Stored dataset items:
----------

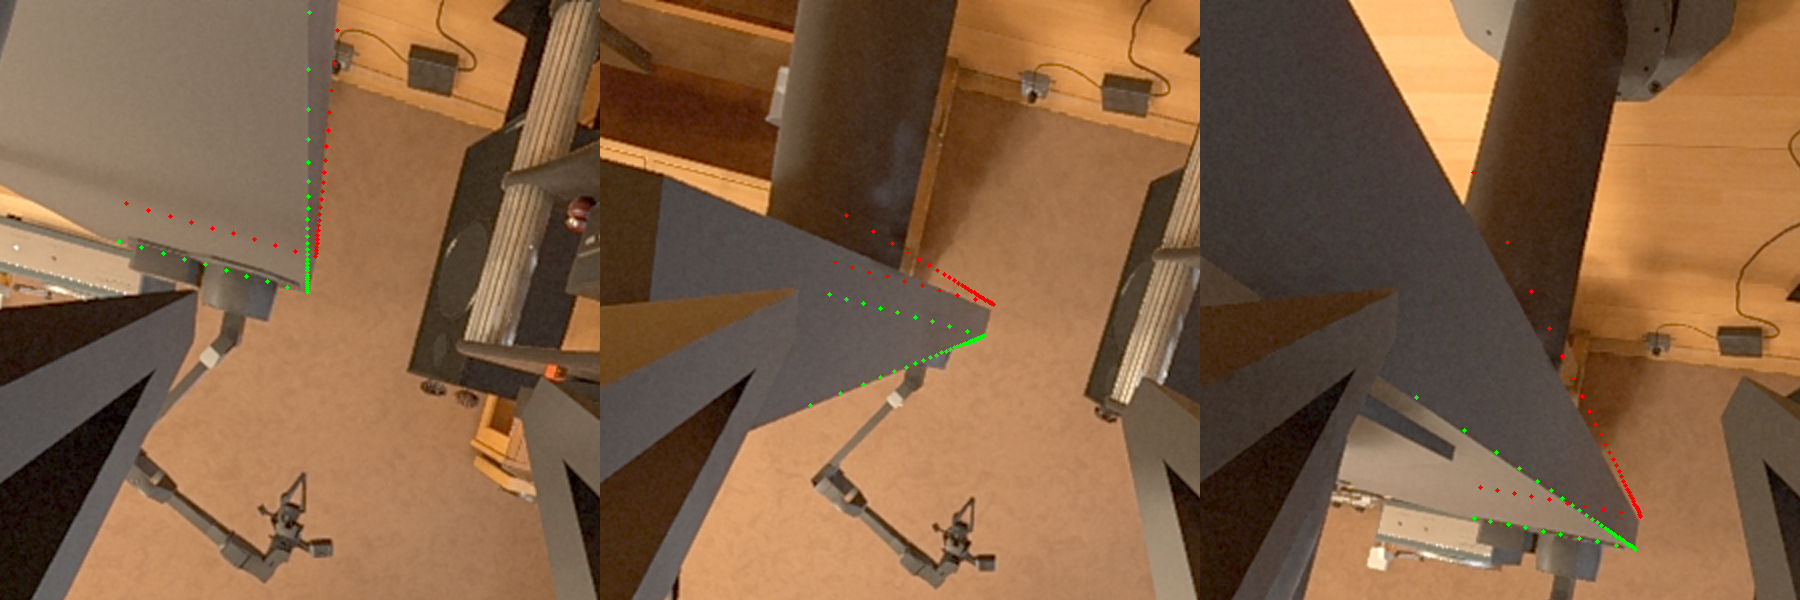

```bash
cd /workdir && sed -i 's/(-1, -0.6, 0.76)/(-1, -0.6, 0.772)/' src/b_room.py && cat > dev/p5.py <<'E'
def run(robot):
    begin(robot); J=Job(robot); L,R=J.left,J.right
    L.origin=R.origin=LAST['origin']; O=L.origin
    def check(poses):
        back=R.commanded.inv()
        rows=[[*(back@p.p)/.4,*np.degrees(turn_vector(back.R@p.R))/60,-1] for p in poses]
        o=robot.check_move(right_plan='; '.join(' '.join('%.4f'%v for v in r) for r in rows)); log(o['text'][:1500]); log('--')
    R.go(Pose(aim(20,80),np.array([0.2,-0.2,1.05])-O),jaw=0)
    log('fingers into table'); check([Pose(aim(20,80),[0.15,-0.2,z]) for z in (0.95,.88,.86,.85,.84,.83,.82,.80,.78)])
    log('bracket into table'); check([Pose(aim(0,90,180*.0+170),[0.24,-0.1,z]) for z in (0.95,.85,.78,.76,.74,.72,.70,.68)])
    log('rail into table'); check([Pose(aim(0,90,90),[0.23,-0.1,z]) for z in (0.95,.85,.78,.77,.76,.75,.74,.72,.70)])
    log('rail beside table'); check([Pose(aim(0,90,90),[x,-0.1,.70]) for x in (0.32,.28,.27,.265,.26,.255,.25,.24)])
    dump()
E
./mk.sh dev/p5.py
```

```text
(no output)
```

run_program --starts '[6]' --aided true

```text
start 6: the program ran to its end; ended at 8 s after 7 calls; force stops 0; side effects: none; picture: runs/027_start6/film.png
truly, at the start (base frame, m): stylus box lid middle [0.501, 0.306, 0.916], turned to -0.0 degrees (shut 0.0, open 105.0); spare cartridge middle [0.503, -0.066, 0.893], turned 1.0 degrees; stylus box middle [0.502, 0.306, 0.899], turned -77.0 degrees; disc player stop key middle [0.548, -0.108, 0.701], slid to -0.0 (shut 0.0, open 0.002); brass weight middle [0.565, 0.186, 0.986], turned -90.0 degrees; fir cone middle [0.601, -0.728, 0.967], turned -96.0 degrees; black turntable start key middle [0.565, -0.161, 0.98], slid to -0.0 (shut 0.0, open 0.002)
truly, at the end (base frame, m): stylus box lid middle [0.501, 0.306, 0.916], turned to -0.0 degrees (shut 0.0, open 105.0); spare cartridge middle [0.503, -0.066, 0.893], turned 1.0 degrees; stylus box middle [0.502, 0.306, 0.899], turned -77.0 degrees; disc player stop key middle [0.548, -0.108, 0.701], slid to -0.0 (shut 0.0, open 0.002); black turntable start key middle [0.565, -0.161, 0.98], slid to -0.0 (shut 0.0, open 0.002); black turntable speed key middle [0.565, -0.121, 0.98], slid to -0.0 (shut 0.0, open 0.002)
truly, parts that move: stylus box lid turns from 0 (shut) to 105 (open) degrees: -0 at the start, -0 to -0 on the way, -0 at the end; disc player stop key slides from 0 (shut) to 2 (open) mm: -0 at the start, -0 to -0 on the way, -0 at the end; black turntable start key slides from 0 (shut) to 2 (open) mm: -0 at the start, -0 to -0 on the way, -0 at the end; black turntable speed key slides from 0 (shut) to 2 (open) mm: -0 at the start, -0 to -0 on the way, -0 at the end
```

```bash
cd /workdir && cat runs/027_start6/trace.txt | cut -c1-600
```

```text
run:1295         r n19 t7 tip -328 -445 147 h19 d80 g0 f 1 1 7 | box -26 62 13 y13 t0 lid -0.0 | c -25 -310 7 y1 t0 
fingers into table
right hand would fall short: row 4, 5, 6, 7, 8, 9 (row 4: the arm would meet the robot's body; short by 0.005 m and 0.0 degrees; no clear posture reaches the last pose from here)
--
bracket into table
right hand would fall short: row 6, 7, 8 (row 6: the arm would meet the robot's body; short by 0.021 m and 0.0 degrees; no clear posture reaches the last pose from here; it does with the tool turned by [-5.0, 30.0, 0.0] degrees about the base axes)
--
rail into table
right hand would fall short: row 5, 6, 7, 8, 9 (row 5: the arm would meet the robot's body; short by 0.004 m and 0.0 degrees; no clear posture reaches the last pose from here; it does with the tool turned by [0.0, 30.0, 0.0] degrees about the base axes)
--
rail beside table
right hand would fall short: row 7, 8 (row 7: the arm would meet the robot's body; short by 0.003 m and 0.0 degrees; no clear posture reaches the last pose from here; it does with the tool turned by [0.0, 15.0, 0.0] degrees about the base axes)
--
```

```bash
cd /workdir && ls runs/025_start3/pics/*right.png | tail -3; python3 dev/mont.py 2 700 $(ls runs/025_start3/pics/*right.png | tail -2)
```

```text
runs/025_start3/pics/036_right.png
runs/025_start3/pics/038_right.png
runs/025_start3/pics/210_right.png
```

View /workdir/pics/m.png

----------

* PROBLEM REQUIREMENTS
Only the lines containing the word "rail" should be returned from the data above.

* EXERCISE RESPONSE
    log('rail into table'); check([Pose(aim(0,90,90),[0.23,-0.1,z]) for z in (0.95,.85,.78,.77,.76,.75,.74,.72,.70)])
    log('rail beside table'); check([Pose(aim(0,90,90),[x,-0.1,.70]) for x in (0.32,.28,.27,.265,.26,.255,.25,.24)])
rail into table
rail beside table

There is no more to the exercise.